Monday, February 28, 2011

The Rise and Fall of the Hem-line: The Flight Attendant Uniform

by Tamara Tucci

Think about the uniforms you see on your flights with Continental Airlines, United, and American. Today the woman’s flight attendant uniform is quite standard—usually a navy blue skirt paired with a white blouse—but there was once a time when the uniform was anything but ordinary.

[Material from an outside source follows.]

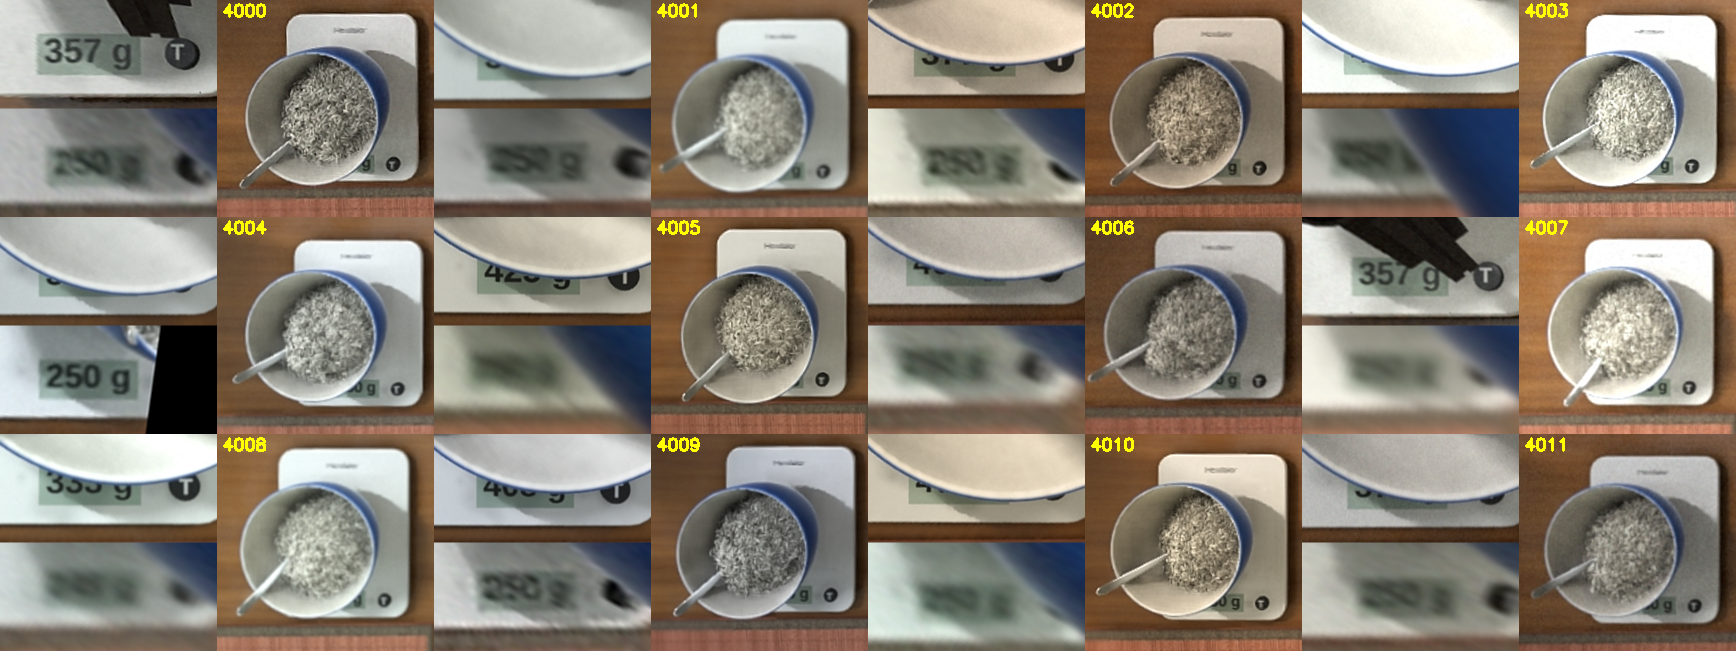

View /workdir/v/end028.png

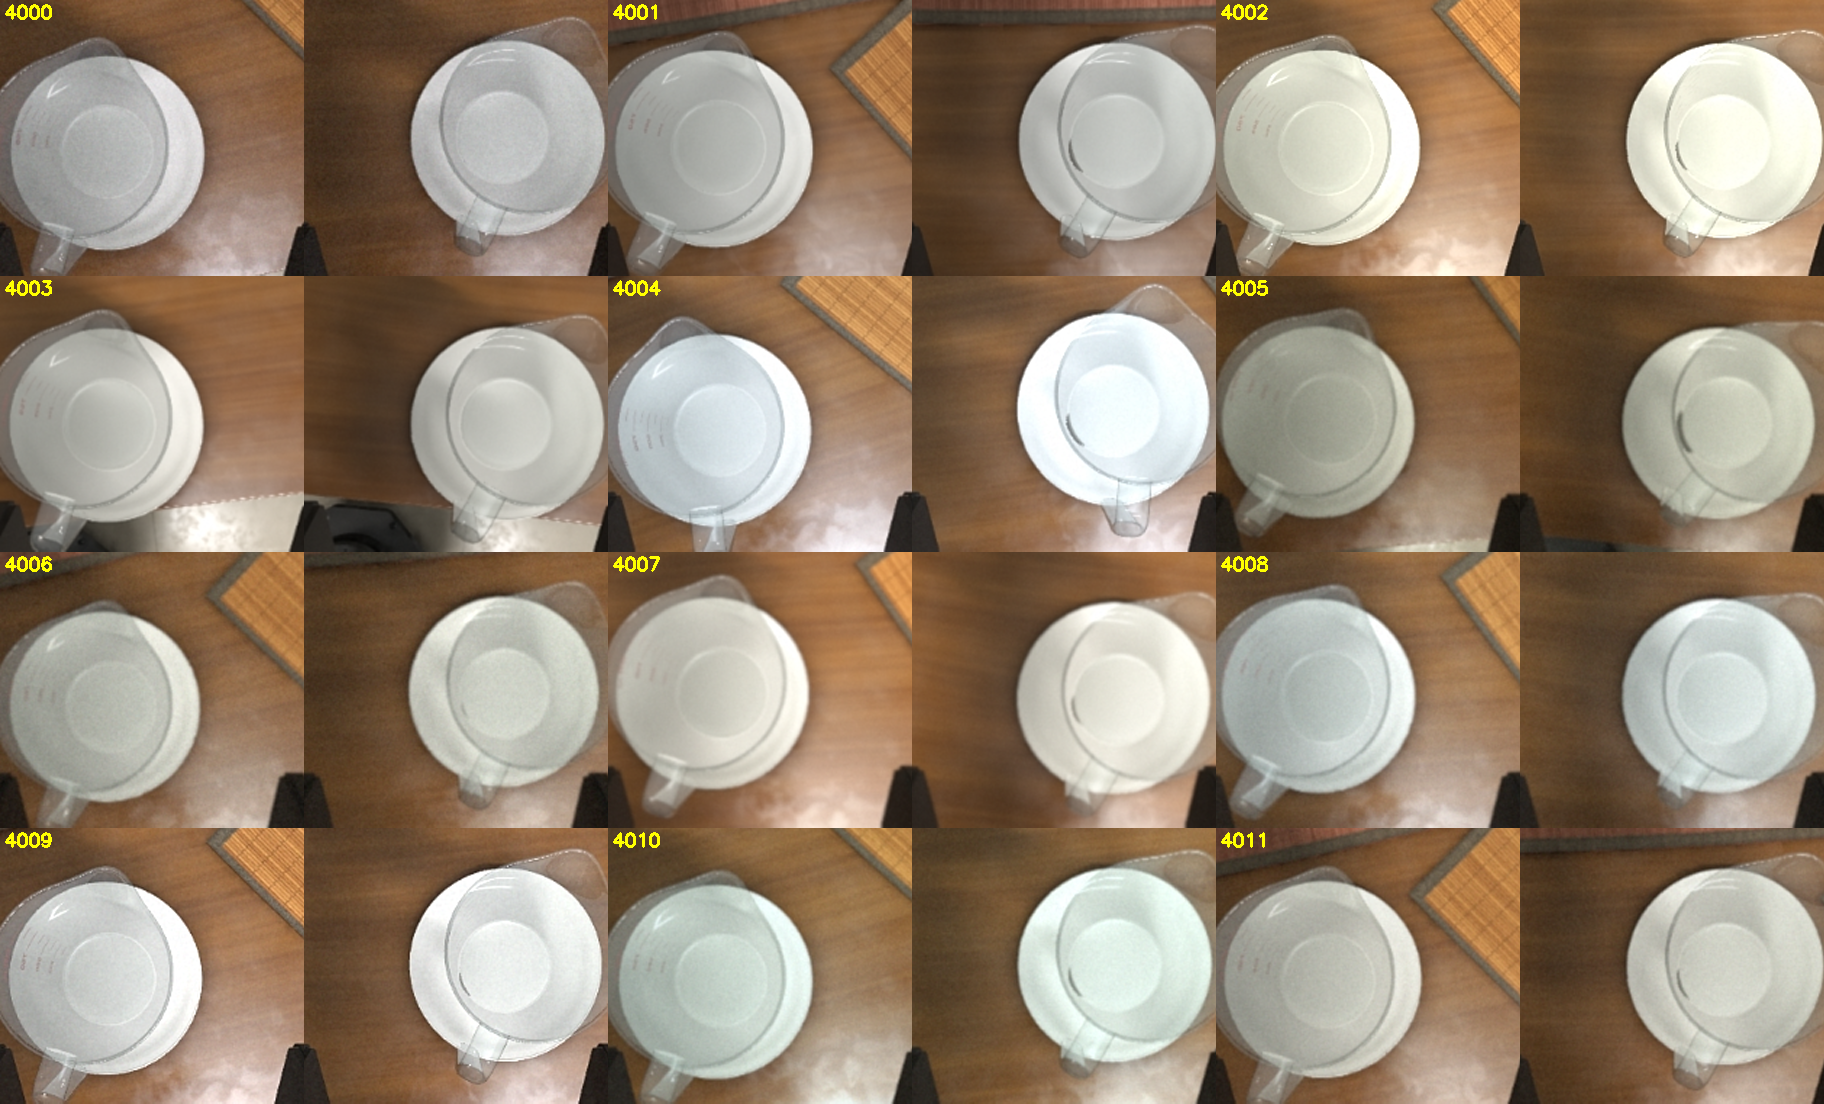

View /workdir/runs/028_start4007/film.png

The 1960s was the peak of the glamour of air travel. Flying was for the elite. Passengers and crew members dressed their best. Airplane meals were prepared by gourmet chefs and served by stewardesses wearing haute couture uniforms. Airlines called upon fashion designers such as Pucci and Dior to create uniforms for the flight attendant that made her attractive and alluring.

In my research, I was interested in the uniform as an instrument of power; it helped the designer gain global notoriety, it boosted the flight attendant’s image, and the airline used her image to succeed in a competitive market. Uniform changes and design adjustments reflect power struggles within the designer-flight attendant-airline relationship. The design of the uniform represents who is in command; a uniform is molded to fit the powers that be.

One of the most well-known fashion designer-airline collaboration occurred in 1965 when Emilio Pucci coupled with Braniff Airlines. Pucci created the “Gemini 4” uniform, referring to the layers of outfits he created for the collection, which included: a reversible lime green coat, a vibrant printed scarf and matching purse, white sunglasses, pink high heels, lime gloves, two-color stitch boots, a pink-printed mini-dress, and a space helmet called the “Space Bubble” for keeping hairstyles intact on windy tarmacs.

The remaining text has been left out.